A bolas of three or four wire screams
Jockeying across each other
On their switchback wheel of death.
They swat past, hard-fletched

Veer on the hard air, toss up over the roof,
And are gone again. Their mole-dark labouring,
Their lunatic limber scramming frenzy
And their whirling blades

Sparkle out into blue —
Not ours any more.
Rats ransacked their nests so now they shun us.
Round luckier houses now
They crowd their evening dirt-track meetings,

Racing their discords, screaming as if speed-burned,
Head-height, clipping the doorway
With their leaden velocity and their butterfly lightness,
Their too much power, their arrow-thwack into the eaves.

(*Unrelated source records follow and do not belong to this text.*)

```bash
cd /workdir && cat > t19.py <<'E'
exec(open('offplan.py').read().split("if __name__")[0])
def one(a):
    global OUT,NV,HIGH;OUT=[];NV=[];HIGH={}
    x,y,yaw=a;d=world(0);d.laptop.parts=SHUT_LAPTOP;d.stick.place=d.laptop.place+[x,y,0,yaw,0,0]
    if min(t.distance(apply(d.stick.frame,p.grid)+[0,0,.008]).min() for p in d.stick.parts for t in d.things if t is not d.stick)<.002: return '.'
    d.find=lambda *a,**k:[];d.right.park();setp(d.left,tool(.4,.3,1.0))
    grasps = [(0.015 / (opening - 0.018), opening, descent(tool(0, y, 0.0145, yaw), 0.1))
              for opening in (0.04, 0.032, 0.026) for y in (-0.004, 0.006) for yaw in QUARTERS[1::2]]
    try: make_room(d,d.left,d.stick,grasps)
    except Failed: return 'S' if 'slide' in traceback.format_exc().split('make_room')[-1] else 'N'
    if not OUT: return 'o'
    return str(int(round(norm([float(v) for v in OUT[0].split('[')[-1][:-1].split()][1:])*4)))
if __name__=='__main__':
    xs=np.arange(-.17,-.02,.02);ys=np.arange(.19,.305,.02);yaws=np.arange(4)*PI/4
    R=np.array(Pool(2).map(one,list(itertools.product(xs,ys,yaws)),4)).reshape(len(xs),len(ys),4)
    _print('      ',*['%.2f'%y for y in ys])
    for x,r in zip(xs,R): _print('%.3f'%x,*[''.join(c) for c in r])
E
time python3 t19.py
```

Every year a first-fling, nearly flying
Misfit flopped in our yard,
Groggily somersaulting to get airborne.
He bat-crawled on his tiny useless feet, tangling his flails

Like a broken toy, and shrieking thinly
Till I tossed him up — then suddenly he flowed away under
His bowed shoulders of enormous swimming power,
Slid away along levels wobbling

On the fine wire they have reduced life to,
And crashed among the raspberries.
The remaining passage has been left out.